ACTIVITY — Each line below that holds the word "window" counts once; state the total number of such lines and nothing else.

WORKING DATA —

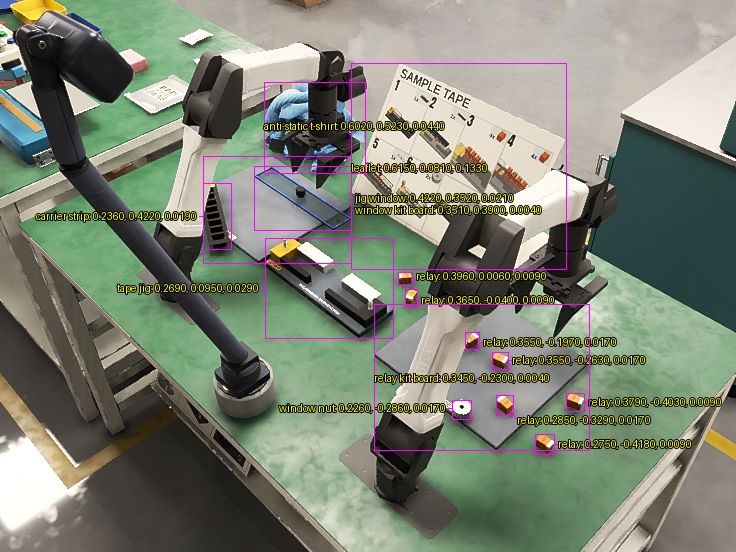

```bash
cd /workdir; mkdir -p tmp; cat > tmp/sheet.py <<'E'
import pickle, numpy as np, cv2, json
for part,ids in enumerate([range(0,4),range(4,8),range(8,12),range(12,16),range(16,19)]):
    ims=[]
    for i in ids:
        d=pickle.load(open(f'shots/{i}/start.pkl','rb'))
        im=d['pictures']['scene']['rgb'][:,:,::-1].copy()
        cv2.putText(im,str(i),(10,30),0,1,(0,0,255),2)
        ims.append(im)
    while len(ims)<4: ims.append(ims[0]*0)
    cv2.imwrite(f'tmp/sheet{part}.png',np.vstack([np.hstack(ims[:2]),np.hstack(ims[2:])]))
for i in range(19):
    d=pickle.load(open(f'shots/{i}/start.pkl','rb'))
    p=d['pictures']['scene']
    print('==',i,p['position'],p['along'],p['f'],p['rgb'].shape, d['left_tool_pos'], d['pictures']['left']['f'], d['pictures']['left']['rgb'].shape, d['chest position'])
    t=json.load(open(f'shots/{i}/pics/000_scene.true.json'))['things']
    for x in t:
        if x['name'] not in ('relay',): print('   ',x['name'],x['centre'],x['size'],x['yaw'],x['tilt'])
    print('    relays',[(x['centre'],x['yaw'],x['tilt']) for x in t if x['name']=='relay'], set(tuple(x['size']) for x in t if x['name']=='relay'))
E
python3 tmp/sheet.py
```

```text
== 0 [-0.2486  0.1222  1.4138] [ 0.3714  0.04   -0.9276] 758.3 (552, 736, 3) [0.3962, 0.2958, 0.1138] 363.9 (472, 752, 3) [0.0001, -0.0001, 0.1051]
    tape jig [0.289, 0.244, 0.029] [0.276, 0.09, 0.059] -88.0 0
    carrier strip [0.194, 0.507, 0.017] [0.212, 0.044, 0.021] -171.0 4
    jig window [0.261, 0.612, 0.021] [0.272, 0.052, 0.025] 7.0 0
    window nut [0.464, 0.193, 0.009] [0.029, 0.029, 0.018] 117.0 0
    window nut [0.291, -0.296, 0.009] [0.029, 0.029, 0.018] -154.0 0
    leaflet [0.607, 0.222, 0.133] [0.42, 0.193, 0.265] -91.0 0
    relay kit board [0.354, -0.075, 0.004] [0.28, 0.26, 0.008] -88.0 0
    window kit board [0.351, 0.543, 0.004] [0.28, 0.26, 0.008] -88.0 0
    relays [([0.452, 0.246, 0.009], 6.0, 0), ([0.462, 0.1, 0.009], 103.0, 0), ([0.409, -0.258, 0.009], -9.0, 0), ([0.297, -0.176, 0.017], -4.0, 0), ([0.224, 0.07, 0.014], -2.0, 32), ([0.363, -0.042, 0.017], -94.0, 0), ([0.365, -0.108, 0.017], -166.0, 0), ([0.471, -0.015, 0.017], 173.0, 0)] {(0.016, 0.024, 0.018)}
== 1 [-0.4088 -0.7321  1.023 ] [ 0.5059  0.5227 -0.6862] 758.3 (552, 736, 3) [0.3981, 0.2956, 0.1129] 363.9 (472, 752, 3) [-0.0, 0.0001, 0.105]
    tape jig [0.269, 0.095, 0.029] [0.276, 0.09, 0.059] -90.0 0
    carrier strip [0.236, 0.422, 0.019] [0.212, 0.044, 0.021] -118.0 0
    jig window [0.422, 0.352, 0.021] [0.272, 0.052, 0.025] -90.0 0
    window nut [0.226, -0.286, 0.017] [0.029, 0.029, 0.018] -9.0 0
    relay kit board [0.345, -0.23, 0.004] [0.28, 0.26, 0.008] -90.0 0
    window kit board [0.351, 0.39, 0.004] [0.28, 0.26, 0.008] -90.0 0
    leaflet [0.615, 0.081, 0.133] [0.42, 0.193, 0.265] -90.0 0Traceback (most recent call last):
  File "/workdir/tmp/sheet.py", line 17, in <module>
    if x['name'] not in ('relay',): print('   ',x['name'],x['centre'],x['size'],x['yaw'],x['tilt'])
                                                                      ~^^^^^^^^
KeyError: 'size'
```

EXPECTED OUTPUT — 7